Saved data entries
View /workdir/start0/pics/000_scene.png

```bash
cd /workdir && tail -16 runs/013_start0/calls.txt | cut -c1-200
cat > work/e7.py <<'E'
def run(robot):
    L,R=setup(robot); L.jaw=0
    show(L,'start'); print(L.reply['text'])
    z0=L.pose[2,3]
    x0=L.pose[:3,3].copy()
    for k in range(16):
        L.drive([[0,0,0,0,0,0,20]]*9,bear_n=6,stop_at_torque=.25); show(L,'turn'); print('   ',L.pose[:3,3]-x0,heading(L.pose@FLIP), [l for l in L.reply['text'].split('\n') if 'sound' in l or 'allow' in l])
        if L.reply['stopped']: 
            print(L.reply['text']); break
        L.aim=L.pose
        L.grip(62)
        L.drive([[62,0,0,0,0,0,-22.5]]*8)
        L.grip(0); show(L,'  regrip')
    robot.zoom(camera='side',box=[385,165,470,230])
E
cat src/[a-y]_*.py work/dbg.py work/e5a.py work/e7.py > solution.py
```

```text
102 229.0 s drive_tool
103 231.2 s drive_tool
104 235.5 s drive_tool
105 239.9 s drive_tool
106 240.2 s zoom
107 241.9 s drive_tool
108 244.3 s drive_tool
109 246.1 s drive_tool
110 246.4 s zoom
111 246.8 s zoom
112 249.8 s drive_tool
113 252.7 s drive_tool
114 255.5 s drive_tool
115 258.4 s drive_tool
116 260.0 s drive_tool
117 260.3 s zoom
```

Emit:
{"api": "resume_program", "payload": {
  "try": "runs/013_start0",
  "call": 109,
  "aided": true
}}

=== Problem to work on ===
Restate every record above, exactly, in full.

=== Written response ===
View /workdir/start0/pics/000_scene.png

```bash
cd /workdir && tail -16 runs/013_start0/calls.txt | cut -c1-200
cat > work/e7.py <<'E'
def run(robot):
    L,R=setup(robot); L.jaw=0
    show(L,'start'); print(L.reply['text'])
    z0=L.pose[2,3]
    x0=L.pose[:3,3].copy()
    for k in range(16):
        L.drive([[0,0,0,0,0,0,20]]*9,bear_n=6,stop_at_torque=.25); show(L,'turn'); print('   ',L.pose[:3,3]-x0,heading(L.pose@FLIP), [l for l in L.reply['text'].split('\n') if 'sound' in l or 'allow' in l])
        if L.reply['stopped']: 
            print(L.reply['text']); break
        L.aim=L.pose
        L.grip(62)
        L.drive([[62,0,0,0,0,0,-22.5]]*8)
        L.grip(0); show(L,'  regrip')
    robot.zoom(camera='side',box=[385,165,470,230])
E
cat src/[a-y]_*.py work/dbg.py work/e5a.py work/e7.py > solution.py
```

```text
102 229.0 s drive_tool
103 231.2 s drive_tool
104 235.5 s drive_tool
105 239.9 s drive_tool
106 240.2 s zoom
107 241.9 s drive_tool
108 244.3 s drive_tool
109 246.1 s drive_tool
110 246.4 s zoom
111 246.8 s zoom
112 249.8 s drive_tool
113 252.7 s drive_tool
114 255.5 s drive_tool
115 258.4 s drive_tool
116 260.0 s drive_tool
117 260.3 s zoom
```

Emit:
{"api": "resume_program", "payload": {
  "try": "runs/013_start0",
  "call": 109,
  "aided": true
}}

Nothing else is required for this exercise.